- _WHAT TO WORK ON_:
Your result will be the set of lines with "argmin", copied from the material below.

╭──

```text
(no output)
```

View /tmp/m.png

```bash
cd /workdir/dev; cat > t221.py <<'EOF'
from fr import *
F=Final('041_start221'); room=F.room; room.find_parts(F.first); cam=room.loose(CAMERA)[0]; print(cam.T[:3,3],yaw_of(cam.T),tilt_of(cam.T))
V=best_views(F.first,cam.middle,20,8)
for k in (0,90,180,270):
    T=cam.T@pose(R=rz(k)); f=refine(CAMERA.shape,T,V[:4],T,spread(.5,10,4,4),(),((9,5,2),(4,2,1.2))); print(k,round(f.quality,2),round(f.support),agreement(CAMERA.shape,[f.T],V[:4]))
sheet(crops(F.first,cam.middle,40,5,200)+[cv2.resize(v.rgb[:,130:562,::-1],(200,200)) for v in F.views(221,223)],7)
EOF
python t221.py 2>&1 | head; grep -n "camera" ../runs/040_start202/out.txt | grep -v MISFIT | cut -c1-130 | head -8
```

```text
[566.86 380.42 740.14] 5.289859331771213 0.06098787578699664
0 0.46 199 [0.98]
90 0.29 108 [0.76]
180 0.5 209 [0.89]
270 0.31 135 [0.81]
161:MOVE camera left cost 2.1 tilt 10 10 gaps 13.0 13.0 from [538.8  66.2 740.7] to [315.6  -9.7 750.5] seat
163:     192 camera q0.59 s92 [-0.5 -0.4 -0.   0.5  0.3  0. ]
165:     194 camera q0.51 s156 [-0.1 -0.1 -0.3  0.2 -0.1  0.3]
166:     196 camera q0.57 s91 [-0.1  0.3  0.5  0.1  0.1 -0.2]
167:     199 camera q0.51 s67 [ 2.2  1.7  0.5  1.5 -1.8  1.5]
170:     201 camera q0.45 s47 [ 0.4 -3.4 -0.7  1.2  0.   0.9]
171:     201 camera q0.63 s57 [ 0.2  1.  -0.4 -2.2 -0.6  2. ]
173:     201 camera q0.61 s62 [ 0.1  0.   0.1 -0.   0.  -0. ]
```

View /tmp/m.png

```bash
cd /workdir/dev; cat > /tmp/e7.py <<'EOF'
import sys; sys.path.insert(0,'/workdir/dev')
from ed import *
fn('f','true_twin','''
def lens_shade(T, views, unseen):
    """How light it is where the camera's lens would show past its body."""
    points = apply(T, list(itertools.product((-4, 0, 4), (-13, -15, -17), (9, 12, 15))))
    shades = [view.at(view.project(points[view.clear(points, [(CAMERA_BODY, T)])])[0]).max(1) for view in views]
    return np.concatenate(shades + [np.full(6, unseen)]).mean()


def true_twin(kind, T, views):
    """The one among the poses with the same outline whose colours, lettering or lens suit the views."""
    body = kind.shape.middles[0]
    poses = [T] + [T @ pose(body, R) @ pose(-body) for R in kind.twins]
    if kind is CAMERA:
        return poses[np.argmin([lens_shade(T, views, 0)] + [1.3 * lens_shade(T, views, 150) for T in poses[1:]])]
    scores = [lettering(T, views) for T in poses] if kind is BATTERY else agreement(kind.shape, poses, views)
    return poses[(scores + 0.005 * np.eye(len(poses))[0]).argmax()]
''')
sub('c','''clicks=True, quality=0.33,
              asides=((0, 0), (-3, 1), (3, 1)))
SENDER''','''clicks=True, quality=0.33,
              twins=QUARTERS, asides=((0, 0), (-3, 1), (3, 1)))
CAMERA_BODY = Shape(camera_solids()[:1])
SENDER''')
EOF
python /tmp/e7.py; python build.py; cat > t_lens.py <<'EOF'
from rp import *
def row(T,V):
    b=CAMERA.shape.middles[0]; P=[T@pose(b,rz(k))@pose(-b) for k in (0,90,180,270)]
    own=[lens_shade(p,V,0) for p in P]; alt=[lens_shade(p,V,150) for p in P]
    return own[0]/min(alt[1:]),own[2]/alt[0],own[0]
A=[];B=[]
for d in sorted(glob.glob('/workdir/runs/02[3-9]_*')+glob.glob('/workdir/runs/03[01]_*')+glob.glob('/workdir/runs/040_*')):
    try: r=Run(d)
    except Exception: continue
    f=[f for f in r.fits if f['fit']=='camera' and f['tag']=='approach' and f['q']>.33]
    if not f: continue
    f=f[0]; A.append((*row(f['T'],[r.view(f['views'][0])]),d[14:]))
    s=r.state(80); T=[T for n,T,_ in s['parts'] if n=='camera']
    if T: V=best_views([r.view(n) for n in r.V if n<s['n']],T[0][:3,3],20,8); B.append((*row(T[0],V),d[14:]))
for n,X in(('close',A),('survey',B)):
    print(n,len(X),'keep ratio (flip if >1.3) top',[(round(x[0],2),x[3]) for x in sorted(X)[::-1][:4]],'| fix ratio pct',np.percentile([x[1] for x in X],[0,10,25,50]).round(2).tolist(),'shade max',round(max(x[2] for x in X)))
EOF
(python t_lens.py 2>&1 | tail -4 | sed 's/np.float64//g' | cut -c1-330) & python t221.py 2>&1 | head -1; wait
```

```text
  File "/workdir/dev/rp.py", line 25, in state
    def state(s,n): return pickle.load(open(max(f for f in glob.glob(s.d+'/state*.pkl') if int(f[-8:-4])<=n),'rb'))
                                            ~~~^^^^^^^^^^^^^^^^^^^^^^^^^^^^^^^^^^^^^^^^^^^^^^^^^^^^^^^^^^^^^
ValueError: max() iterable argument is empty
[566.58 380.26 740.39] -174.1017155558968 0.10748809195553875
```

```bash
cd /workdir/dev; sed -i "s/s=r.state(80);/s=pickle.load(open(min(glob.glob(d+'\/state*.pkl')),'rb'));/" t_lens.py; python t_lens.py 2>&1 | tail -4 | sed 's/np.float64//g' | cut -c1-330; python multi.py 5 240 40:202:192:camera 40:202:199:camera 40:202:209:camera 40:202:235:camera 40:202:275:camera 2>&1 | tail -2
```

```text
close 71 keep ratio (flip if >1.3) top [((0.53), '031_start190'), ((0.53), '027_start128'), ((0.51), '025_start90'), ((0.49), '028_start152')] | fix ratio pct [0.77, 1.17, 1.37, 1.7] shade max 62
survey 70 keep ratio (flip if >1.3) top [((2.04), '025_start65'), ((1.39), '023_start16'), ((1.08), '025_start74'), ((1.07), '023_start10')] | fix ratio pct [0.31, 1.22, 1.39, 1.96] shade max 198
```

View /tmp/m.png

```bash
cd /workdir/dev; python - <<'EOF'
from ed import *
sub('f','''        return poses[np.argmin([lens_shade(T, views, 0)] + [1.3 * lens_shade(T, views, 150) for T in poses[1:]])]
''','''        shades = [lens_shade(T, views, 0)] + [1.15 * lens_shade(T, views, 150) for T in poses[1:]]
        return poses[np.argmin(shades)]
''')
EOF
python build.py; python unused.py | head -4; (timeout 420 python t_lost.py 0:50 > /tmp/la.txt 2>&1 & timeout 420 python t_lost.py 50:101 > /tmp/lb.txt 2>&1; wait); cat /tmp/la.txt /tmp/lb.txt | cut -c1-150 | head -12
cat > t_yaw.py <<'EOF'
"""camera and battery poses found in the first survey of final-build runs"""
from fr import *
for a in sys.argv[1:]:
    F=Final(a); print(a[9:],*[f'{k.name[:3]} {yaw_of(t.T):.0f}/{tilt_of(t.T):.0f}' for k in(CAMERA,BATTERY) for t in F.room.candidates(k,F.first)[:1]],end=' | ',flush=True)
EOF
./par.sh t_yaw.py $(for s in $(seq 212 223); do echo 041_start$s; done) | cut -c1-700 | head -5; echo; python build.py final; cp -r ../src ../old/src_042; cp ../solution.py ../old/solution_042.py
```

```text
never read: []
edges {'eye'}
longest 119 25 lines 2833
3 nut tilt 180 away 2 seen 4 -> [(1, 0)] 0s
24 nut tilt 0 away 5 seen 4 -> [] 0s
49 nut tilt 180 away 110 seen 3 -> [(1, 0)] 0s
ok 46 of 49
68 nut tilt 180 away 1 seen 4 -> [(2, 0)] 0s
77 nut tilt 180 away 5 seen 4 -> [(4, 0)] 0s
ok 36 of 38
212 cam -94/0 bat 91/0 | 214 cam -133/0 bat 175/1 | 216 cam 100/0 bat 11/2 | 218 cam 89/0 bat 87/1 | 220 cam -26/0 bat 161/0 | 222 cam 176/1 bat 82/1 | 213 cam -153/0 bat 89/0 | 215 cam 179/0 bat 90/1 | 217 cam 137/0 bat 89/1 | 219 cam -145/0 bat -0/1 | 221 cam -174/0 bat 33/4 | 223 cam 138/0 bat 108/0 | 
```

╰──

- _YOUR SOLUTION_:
        return poses[np.argmin([lens_shade(T, views, 0)] + [1.3 * lens_shade(T, views, 150) for T in poses[1:]])]
sub('f','''        return poses[np.argmin([lens_shade(T, views, 0)] + [1.3 * lens_shade(T, views, 150) for T in poses[1:]])]
        return poses[np.argmin(shades)]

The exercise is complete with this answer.